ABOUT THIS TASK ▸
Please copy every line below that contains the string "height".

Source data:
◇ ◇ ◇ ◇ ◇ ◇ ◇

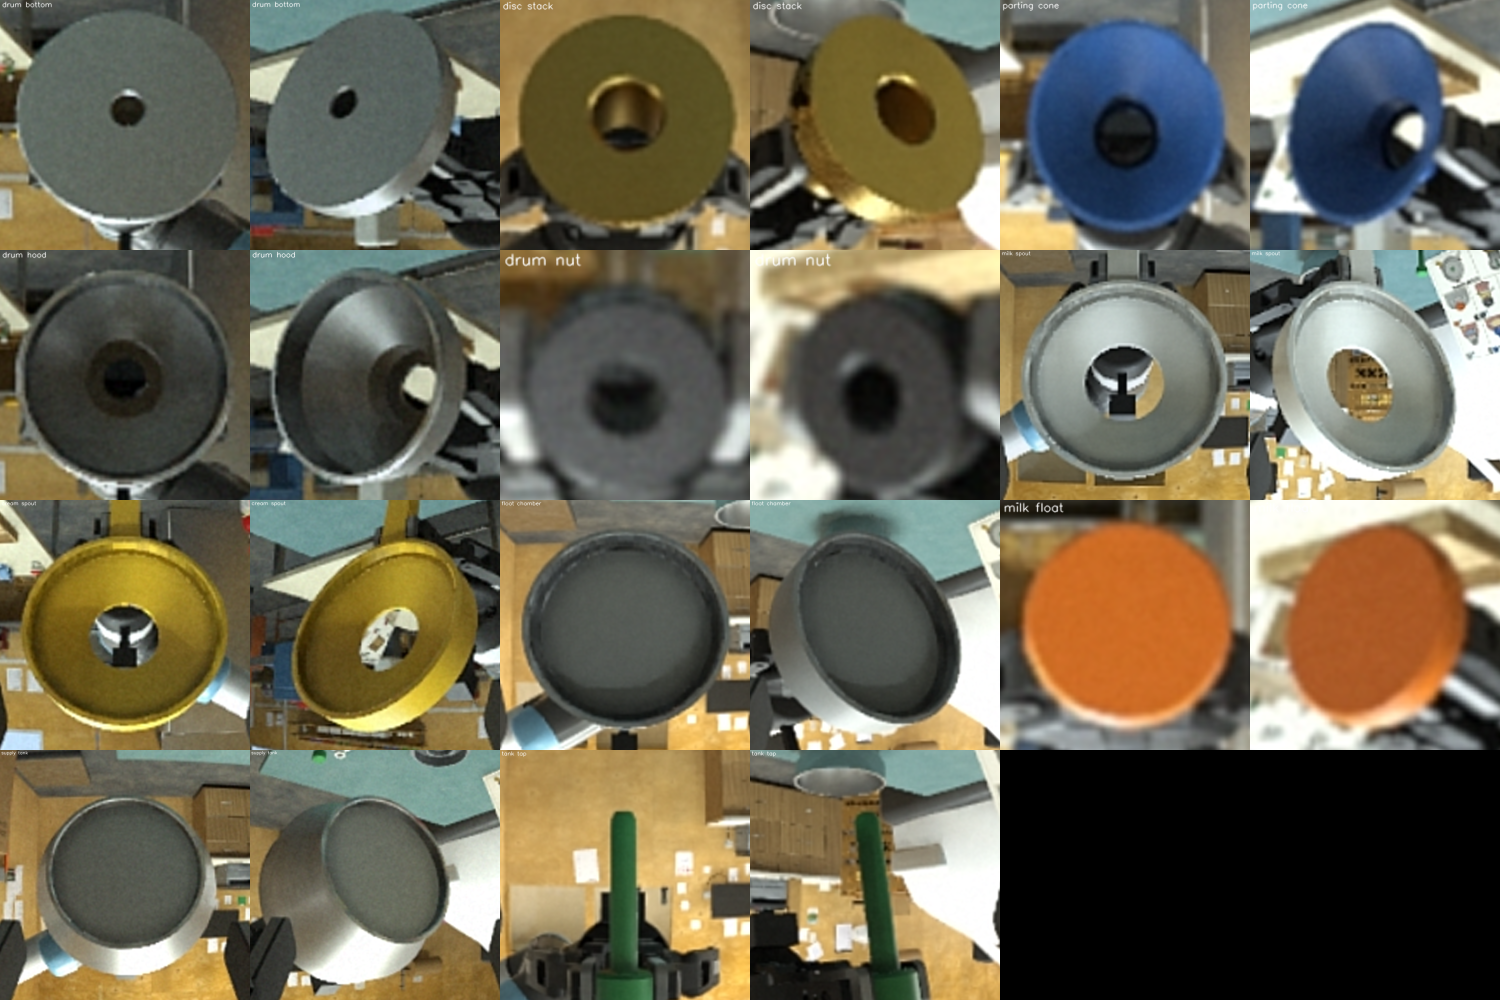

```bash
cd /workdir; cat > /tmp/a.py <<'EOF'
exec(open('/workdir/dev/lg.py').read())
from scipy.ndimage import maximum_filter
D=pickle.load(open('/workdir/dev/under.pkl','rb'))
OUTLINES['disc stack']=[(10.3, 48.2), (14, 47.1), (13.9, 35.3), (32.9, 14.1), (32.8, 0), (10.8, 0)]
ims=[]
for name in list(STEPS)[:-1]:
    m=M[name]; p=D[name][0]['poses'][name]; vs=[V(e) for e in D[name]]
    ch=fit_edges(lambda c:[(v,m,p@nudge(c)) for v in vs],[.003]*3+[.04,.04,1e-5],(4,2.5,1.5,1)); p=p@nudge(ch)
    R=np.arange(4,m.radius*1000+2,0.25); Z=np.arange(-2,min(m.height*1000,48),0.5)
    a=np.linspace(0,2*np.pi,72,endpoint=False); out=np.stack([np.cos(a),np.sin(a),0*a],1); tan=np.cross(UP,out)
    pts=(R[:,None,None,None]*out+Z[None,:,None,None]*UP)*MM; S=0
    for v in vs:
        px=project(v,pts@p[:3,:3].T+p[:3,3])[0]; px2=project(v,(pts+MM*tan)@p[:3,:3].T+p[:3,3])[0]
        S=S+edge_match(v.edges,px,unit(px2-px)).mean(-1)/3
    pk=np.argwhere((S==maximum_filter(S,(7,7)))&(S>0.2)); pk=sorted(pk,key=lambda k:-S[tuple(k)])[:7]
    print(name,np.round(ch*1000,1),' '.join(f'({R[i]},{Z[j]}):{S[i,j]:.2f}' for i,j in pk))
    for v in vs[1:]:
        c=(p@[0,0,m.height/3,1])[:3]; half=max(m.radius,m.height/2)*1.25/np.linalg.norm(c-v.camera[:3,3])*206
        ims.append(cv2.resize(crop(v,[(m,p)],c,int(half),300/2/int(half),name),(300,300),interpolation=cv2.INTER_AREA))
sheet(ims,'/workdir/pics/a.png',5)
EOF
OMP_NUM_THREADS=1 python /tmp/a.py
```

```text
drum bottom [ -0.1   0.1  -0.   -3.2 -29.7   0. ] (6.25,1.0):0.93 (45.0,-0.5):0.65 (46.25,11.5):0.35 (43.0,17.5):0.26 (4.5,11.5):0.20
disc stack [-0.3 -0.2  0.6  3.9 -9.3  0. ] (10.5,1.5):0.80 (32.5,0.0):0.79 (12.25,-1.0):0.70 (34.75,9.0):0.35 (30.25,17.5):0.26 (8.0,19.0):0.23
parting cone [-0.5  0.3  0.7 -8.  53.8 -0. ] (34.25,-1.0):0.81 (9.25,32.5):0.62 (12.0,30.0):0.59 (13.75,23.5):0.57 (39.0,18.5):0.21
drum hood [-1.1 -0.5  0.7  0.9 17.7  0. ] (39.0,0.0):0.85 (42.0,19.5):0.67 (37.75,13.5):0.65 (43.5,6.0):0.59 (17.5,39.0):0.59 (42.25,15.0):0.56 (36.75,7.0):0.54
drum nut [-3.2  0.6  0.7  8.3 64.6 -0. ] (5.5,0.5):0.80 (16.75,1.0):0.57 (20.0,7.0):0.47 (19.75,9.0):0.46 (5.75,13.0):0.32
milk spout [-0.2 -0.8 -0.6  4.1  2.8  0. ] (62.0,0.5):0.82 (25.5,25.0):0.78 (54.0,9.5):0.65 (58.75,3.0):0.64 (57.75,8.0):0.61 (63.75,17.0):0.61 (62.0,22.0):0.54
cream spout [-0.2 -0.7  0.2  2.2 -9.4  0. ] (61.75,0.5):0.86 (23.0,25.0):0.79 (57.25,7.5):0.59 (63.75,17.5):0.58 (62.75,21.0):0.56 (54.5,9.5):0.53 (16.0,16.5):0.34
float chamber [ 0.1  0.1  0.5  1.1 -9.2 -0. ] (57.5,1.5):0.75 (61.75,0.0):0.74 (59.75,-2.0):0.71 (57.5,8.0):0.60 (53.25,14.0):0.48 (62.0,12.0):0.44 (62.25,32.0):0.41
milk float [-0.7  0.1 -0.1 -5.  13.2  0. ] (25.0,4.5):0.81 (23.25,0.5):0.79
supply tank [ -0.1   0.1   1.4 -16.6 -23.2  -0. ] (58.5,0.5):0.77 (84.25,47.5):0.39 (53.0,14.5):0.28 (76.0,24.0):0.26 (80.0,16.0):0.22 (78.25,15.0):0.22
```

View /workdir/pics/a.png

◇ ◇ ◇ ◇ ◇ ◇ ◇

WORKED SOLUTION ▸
    R=np.arange(4,m.radius*1000+2,0.25); Z=np.arange(-2,min(m.height*1000,48),0.5)
        c=(p@[0,0,m.height/3,1])[:3]; half=max(m.radius,m.height/2)*1.25/np.linalg.norm(c-v.camera[:3,3])*206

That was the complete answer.